In the presence of its directors, Maribel Acosta Damas and Roberto Chile, Ateneo de Madrid hosted the premiere of the 39-minute-long documentary.
A PhD in communication sciences, professor and journalist with long experience, Acosta Damas explained that the idea for the documentary resulted from her meeting in 2015 with Peruvian artist Sonia Cunliffe, who decided to take the subject to an exhibition in Lima a year later.
It was a sort of inspiration that made me research about the 26,000 children from Ukraine, Russia and Belarus who received free treatment medical in Cuba after the nuclear accident in Chernobyl, she explained.
The starting point of the documentary is the story of Olexandr Savchenko ‘Sacha’, who arrived in Cuba when he was one year old with his mother, Lida, after the explosion of the Vladimir Ilyich Lenin Nuclear Power Plant in Chernobyl, on April 26, 1986.
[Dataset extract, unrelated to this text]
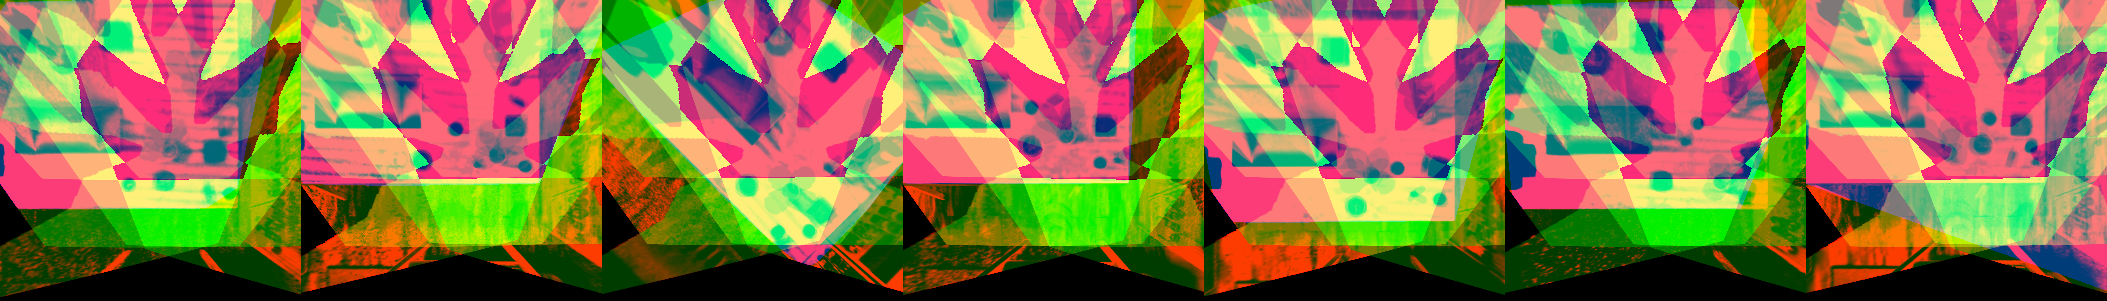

Sacha, who lived in Chernigov, a Ukrainian village near the area of the accident, fell ill and in the absence of accurate diagnoses in his country, his mother decided to take him to Tarara, a children’s camp on a seaside resort, east of Havana.
A happing-ending story, like those about the vast majority of children who received treatment in Cuba for 21 years. The best proof is the eternal gratitude of Ukrainians, as Acosta Damas saw when she went to film in that nation.